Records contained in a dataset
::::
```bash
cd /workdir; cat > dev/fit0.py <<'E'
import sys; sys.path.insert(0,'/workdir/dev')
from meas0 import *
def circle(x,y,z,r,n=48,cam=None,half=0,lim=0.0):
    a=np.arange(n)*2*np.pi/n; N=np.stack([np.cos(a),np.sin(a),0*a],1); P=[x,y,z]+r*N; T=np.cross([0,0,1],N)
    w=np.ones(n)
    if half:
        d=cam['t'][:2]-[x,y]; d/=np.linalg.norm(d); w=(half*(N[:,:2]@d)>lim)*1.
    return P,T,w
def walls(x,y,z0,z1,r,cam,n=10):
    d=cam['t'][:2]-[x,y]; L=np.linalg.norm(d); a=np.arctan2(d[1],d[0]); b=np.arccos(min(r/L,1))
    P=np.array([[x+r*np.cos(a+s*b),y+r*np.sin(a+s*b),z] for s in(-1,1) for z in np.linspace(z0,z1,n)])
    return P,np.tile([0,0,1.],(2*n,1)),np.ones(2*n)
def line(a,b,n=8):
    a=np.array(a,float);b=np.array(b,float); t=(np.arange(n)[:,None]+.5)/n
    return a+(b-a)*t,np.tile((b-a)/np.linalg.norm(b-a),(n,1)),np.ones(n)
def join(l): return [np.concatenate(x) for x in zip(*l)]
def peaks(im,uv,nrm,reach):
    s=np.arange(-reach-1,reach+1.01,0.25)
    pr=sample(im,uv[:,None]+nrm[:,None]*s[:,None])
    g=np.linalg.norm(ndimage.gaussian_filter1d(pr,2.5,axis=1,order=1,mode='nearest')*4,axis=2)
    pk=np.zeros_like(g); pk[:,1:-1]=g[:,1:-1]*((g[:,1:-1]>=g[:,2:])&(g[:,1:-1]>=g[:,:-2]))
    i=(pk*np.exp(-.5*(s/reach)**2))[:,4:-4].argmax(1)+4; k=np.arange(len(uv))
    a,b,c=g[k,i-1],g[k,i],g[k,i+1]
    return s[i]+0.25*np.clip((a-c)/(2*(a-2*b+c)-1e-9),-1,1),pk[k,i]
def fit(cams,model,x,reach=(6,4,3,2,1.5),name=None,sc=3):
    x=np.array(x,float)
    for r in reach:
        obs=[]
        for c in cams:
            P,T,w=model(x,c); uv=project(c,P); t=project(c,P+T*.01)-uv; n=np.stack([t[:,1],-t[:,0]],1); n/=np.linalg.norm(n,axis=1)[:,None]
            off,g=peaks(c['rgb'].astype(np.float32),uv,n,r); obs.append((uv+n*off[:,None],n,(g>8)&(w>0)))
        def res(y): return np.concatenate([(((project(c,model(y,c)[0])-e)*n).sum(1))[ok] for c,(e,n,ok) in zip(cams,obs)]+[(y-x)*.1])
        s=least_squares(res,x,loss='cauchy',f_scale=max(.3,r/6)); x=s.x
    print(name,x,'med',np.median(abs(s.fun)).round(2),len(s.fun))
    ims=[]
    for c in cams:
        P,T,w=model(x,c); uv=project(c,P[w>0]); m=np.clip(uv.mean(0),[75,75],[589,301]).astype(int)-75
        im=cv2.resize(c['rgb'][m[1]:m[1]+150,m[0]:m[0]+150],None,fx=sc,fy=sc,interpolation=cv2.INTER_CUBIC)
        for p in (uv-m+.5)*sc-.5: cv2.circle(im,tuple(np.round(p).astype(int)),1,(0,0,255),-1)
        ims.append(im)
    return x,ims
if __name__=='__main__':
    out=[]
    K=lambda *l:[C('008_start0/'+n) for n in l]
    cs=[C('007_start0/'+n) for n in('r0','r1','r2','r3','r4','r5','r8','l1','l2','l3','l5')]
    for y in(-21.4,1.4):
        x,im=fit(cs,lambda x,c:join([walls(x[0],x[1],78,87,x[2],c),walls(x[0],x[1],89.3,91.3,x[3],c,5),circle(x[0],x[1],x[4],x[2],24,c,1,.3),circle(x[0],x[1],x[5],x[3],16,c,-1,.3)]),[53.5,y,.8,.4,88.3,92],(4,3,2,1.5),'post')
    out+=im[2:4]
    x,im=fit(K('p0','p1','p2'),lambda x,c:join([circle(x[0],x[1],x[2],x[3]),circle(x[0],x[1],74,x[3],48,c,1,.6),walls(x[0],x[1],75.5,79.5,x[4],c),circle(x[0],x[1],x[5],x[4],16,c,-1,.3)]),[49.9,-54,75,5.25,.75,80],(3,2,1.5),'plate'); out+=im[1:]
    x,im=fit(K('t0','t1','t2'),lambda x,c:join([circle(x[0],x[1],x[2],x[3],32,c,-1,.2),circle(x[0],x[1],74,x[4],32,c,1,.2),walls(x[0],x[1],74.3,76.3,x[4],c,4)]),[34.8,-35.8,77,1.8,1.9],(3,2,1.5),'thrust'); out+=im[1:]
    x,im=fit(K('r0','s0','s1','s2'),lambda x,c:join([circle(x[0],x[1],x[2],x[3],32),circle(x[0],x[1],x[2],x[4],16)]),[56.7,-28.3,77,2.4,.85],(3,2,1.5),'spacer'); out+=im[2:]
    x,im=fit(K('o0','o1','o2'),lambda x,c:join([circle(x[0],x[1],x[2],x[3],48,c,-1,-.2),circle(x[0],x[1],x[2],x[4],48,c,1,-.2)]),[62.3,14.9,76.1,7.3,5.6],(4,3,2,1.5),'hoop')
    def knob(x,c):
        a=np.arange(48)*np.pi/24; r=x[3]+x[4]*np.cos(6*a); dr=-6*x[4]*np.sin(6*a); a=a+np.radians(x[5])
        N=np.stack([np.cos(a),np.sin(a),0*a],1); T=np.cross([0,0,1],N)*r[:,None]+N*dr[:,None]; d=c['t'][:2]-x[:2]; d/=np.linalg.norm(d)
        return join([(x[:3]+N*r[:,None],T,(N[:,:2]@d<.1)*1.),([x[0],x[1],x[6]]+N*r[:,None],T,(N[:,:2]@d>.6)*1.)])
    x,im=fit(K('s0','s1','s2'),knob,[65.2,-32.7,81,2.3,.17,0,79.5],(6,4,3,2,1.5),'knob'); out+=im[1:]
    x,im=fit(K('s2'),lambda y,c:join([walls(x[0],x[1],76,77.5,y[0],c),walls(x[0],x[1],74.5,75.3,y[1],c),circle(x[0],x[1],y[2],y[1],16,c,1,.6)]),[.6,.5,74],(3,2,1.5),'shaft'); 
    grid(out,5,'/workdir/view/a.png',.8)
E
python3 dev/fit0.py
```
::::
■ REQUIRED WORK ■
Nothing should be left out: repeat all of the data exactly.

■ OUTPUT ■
```bash
cd /workdir; cat > dev/fit0.py <<'E'
import sys; sys.path.insert(0,'/workdir/dev')
from meas0 import *
def circle(x,y,z,r,n=48,cam=None,half=0,lim=0.0):
    a=np.arange(n)*2*np.pi/n; N=np.stack([np.cos(a),np.sin(a),0*a],1); P=[x,y,z]+r*N; T=np.cross([0,0,1],N)
    w=np.ones(n)
    if half:
        d=cam['t'][:2]-[x,y]; d/=np.linalg.norm(d); w=(half*(N[:,:2]@d)>lim)*1.
    return P,T,w
def walls(x,y,z0,z1,r,cam,n=10):
    d=cam['t'][:2]-[x,y]; L=np.linalg.norm(d); a=np.arctan2(d[1],d[0]); b=np.arccos(min(r/L,1))
    P=np.array([[x+r*np.cos(a+s*b),y+r*np.sin(a+s*b),z] for s in(-1,1) for z in np.linspace(z0,z1,n)])
    return P,np.tile([0,0,1.],(2*n,1)),np.ones(2*n)
def line(a,b,n=8):
    a=np.array(a,float);b=np.array(b,float); t=(np.arange(n)[:,None]+.5)/n
    return a+(b-a)*t,np.tile((b-a)/np.linalg.norm(b-a),(n,1)),np.ones(n)
def join(l): return [np.concatenate(x) for x in zip(*l)]
def peaks(im,uv,nrm,reach):
    s=np.arange(-reach-1,reach+1.01,0.25)
    pr=sample(im,uv[:,None]+nrm[:,None]*s[:,None])
    g=np.linalg.norm(ndimage.gaussian_filter1d(pr,2.5,axis=1,order=1,mode='nearest')*4,axis=2)
    pk=np.zeros_like(g); pk[:,1:-1]=g[:,1:-1]*((g[:,1:-1]>=g[:,2:])&(g[:,1:-1]>=g[:,:-2]))
    i=(pk*np.exp(-.5*(s/reach)**2))[:,4:-4].argmax(1)+4; k=np.arange(len(uv))
    a,b,c=g[k,i-1],g[k,i],g[k,i+1]
    return s[i]+0.25*np.clip((a-c)/(2*(a-2*b+c)-1e-9),-1,1),pk[k,i]
def fit(cams,model,x,reach=(6,4,3,2,1.5),name=None,sc=3):
    x=np.array(x,float)
    for r in reach:
        obs=[]
        for c in cams:
            P,T,w=model(x,c); uv=project(c,P); t=project(c,P+T*.01)-uv; n=np.stack([t[:,1],-t[:,0]],1); n/=np.linalg.norm(n,axis=1)[:,None]
            off,g=peaks(c['rgb'].astype(np.float32),uv,n,r); obs.append((uv+n*off[:,None],n,(g>8)&(w>0)))
        def res(y): return np.concatenate([(((project(c,model(y,c)[0])-e)*n).sum(1))[ok] for c,(e,n,ok) in zip(cams,obs)]+[(y-x)*.1])
        s=least_squares(res,x,loss='cauchy',f_scale=max(.3,r/6)); x=s.x
    print(name,x,'med',np.median(abs(s.fun)).round(2),len(s.fun))
    ims=[]
    for c in cams:
        P,T,w=model(x,c); uv=project(c,P[w>0]); m=np.clip(uv.mean(0),[75,75],[589,301]).astype(int)-75
        im=cv2.resize(c['rgb'][m[1]:m[1]+150,m[0]:m[0]+150],None,fx=sc,fy=sc,interpolation=cv2.INTER_CUBIC)
        for p in (uv-m+.5)*sc-.5: cv2.circle(im,tuple(np.round(p).astype(int)),1,(0,0,255),-1)
        ims.append(im)
    return x,ims
if __name__=='__main__':
    out=[]
    K=lambda *l:[C('008_start0/'+n) for n in l]
    cs=[C('007_start0/'+n) for n in('r0','r1','r2','r3','r4','r5','r8','l1','l2','l3','l5')]
    for y in(-21.4,1.4):
        x,im=fit(cs,lambda x,c:join([walls(x[0],x[1],78,87,x[2],c),walls(x[0],x[1],89.3,91.3,x[3],c,5),circle(x[0],x[1],x[4],x[2],24,c,1,.3),circle(x[0],x[1],x[5],x[3],16,c,-1,.3)]),[53.5,y,.8,.4,88.3,92],(4,3,2,1.5),'post')
    out+=im[2:4]
    x,im=fit(K('p0','p1','p2'),lambda x,c:join([circle(x[0],x[1],x[2],x[3]),circle(x[0],x[1],74,x[3],48,c,1,.6),walls(x[0],x[1],75.5,79.5,x[4],c),circle(x[0],x[1],x[5],x[4],16,c,-1,.3)]),[49.9,-54,75,5.25,.75,80],(3,2,1.5),'plate'); out+=im[1:]
    x,im=fit(K('t0','t1','t2'),lambda x,c:join([circle(x[0],x[1],x[2],x[3],32,c,-1,.2),circle(x[0],x[1],74,x[4],32,c,1,.2),walls(x[0],x[1],74.3,76.3,x[4],c,4)]),[34.8,-35.8,77,1.8,1.9],(3,2,1.5),'thrust'); out+=im[1:]
    x,im=fit(K('r0','s0','s1','s2'),lambda x,c:join([circle(x[0],x[1],x[2],x[3],32),circle(x[0],x[1],x[2],x[4],16)]),[56.7,-28.3,77,2.4,.85],(3,2,1.5),'spacer'); out+=im[2:]
    x,im=fit(K('o0','o1','o2'),lambda x,c:join([circle(x[0],x[1],x[2],x[3],48,c,-1,-.2),circle(x[0],x[1],x[2],x[4],48,c,1,-.2)]),[62.3,14.9,76.1,7.3,5.6],(4,3,2,1.5),'hoop')
    def knob(x,c):
        a=np.arange(48)*np.pi/24; r=x[3]+x[4]*np.cos(6*a); dr=-6*x[4]*np.sin(6*a); a=a+np.radians(x[5])
        N=np.stack([np.cos(a),np.sin(a),0*a],1); T=np.cross([0,0,1],N)*r[:,None]+N*dr[:,None]; d=c['t'][:2]-x[:2]; d/=np.linalg.norm(d)
        return join([(x[:3]+N*r[:,None],T,(N[:,:2]@d<.1)*1.),([x[0],x[1],x[6]]+N*r[:,None],T,(N[:,:2]@d>.6)*1.)])
    x,im=fit(K('s0','s1','s2'),knob,[65.2,-32.7,81,2.3,.17,0,79.5],(6,4,3,2,1.5),'knob'); out+=im[1:]
    x,im=fit(K('s2'),lambda y,c:join([walls(x[0],x[1],76,77.5,y[0],c),walls(x[0],x[1],74.5,75.3,y[1],c),circle(x[0],x[1],y[2],y[1],16,c,1,.6)]),[.6,.5,74],(3,2,1.5),'shaft'); 
    grid(out,5,'/workdir/view/a.png',.8)
E
python3 dev/fit0.py
```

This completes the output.